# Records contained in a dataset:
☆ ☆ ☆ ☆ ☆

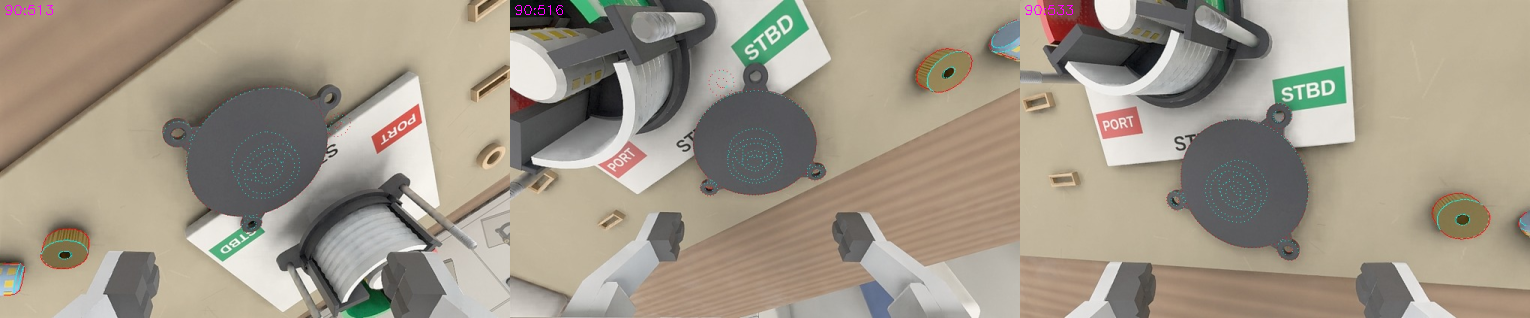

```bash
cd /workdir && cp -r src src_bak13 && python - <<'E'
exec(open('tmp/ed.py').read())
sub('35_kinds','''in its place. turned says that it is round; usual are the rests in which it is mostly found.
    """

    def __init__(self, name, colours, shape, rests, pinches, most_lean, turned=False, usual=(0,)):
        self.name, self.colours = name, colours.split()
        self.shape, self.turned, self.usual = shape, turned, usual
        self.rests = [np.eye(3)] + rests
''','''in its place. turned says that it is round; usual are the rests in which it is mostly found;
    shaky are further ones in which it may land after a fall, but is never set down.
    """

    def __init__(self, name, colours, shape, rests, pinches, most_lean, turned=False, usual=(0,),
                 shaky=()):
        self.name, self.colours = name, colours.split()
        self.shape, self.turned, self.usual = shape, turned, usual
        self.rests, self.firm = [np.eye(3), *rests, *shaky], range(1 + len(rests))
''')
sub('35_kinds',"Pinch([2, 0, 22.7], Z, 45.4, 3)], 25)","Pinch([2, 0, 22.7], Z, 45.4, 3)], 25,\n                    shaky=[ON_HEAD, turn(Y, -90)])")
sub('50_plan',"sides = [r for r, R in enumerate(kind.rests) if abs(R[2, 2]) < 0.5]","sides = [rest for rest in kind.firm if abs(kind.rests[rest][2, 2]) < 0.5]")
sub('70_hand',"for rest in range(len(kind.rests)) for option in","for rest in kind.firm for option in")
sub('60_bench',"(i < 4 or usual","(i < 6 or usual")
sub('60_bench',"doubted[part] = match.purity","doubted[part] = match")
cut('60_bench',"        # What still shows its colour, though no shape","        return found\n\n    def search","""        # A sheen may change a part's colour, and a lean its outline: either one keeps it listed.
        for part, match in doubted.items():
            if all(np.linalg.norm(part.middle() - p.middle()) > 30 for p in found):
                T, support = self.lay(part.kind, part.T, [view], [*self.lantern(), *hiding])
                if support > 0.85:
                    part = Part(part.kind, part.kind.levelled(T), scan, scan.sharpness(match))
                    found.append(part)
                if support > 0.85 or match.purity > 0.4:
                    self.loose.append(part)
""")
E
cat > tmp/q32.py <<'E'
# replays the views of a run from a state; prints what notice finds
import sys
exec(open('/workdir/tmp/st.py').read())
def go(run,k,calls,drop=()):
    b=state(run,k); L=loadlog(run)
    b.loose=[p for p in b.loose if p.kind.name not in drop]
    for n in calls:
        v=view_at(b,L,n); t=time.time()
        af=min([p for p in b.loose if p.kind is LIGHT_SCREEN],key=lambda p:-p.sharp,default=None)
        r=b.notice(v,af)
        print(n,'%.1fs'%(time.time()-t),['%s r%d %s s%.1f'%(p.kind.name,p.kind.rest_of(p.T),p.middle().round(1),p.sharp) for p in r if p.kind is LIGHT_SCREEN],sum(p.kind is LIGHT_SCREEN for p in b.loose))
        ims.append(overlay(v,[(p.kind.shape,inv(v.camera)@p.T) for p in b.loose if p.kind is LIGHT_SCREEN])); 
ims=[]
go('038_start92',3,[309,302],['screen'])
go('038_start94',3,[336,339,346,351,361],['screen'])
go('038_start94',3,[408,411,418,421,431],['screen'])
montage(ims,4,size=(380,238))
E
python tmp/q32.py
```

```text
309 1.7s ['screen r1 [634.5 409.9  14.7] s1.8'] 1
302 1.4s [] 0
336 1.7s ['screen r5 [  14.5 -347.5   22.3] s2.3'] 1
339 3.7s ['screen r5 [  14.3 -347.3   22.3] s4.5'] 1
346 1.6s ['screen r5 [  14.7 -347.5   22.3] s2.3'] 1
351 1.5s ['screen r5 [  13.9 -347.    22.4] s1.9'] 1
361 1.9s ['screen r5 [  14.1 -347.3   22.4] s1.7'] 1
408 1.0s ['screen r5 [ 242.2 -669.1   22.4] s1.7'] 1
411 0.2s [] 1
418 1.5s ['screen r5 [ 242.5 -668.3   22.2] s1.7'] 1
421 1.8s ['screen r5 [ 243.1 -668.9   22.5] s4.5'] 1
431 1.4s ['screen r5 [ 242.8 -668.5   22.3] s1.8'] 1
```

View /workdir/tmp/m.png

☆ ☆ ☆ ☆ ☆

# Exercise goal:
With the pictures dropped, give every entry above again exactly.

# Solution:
```bash
cd /workdir && cp -r src src_bak13 && python - <<'E'
exec(open('tmp/ed.py').read())
sub('35_kinds','''in its place. turned says that it is round; usual are the rests in which it is mostly found.
    """

    def __init__(self, name, colours, shape, rests, pinches, most_lean, turned=False, usual=(0,)):
        self.name, self.colours = name, colours.split()
        self.shape, self.turned, self.usual = shape, turned, usual
        self.rests = [np.eye(3)] + rests
''','''in its place. turned says that it is round; usual are the rests in which it is mostly found;
    shaky are further ones in which it may land after a fall, but is never set down.
    """

    def __init__(self, name, colours, shape, rests, pinches, most_lean, turned=False, usual=(0,),
                 shaky=()):
        self.name, self.colours = name, colours.split()
        self.shape, self.turned, self.usual = shape, turned, usual
        self.rests, self.firm = [np.eye(3), *rests, *shaky], range(1 + len(rests))
''')
sub('35_kinds',"Pinch([2, 0, 22.7], Z, 45.4, 3)], 25)","Pinch([2, 0, 22.7], Z, 45.4, 3)], 25,\n                    shaky=[ON_HEAD, turn(Y, -90)])")
sub('50_plan',"sides = [r for r, R in enumerate(kind.rests) if abs(R[2, 2]) < 0.5]","sides = [rest for rest in kind.firm if abs(kind.rests[rest][2, 2]) < 0.5]")
sub('70_hand',"for rest in range(len(kind.rests)) for option in","for rest in kind.firm for option in")
sub('60_bench',"(i < 4 or usual","(i < 6 or usual")
sub('60_bench',"doubted[part] = match.purity","doubted[part] = match")
cut('60_bench',"        # What still shows its colour, though no shape","        return found\n\n    def search","""        # A sheen may change a part's colour, and a lean its outline: either one keeps it listed.
        for part, match in doubted.items():
            if all(np.linalg.norm(part.middle() - p.middle()) > 30 for p in found):
                T, support = self.lay(part.kind, part.T, [view], [*self.lantern(), *hiding])
                if support > 0.85:
                    part = Part(part.kind, part.kind.levelled(T), scan, scan.sharpness(match))
                    found.append(part)
                if support > 0.85 or match.purity > 0.4:
                    self.loose.append(part)
""")
E
cat > tmp/q32.py <<'E'
# replays the views of a run from a state; prints what notice finds
import sys
exec(open('/workdir/tmp/st.py').read())
def go(run,k,calls,drop=()):
    b=state(run,k); L=loadlog(run)
    b.loose=[p for p in b.loose if p.kind.name not in drop]
    for n in calls:
        v=view_at(b,L,n); t=time.time()
        af=min([p for p in b.loose if p.kind is LIGHT_SCREEN],key=lambda p:-p.sharp,default=None)
        r=b.notice(v,af)
        print(n,'%.1fs'%(time.time()-t),['%s r%d %s s%.1f'%(p.kind.name,p.kind.rest_of(p.T),p.middle().round(1),p.sharp) for p in r if p.kind is LIGHT_SCREEN],sum(p.kind is LIGHT_SCREEN for p in b.loose))
        ims.append(overlay(v,[(p.kind.shape,inv(v.camera)@p.T) for p in b.loose if p.kind is LIGHT_SCREEN])); 
ims=[]
go('038_start92',3,[309,302],['screen'])
go('038_start94',3,[336,339,346,351,361],['screen'])
go('038_start94',3,[408,411,418,421,431],['screen'])
montage(ims,4,size=(380,238))
E
python tmp/q32.py
```

```text
309 1.7s ['screen r1 [634.5 409.9  14.7] s1.8'] 1
302 1.4s [] 0
336 1.7s ['screen r5 [  14.5 -347.5   22.3] s2.3'] 1
339 3.7s ['screen r5 [  14.3 -347.3   22.3] s4.5'] 1
346 1.6s ['screen r5 [  14.7 -347.5   22.3] s2.3'] 1
351 1.5s ['screen r5 [  13.9 -347.    22.4] s1.9'] 1
361 1.9s ['screen r5 [  14.1 -347.3   22.4] s1.7'] 1
408 1.0s ['screen r5 [ 242.2 -669.1   22.4] s1.7'] 1
411 0.2s [] 1
418 1.5s ['screen r5 [ 242.5 -668.3   22.2] s1.7'] 1
421 1.8s ['screen r5 [ 243.1 -668.9   22.5] s4.5'] 1
431 1.4s ['screen r5 [ 242.8 -668.5   22.3] s1.8'] 1
```

View /workdir/tmp/m.png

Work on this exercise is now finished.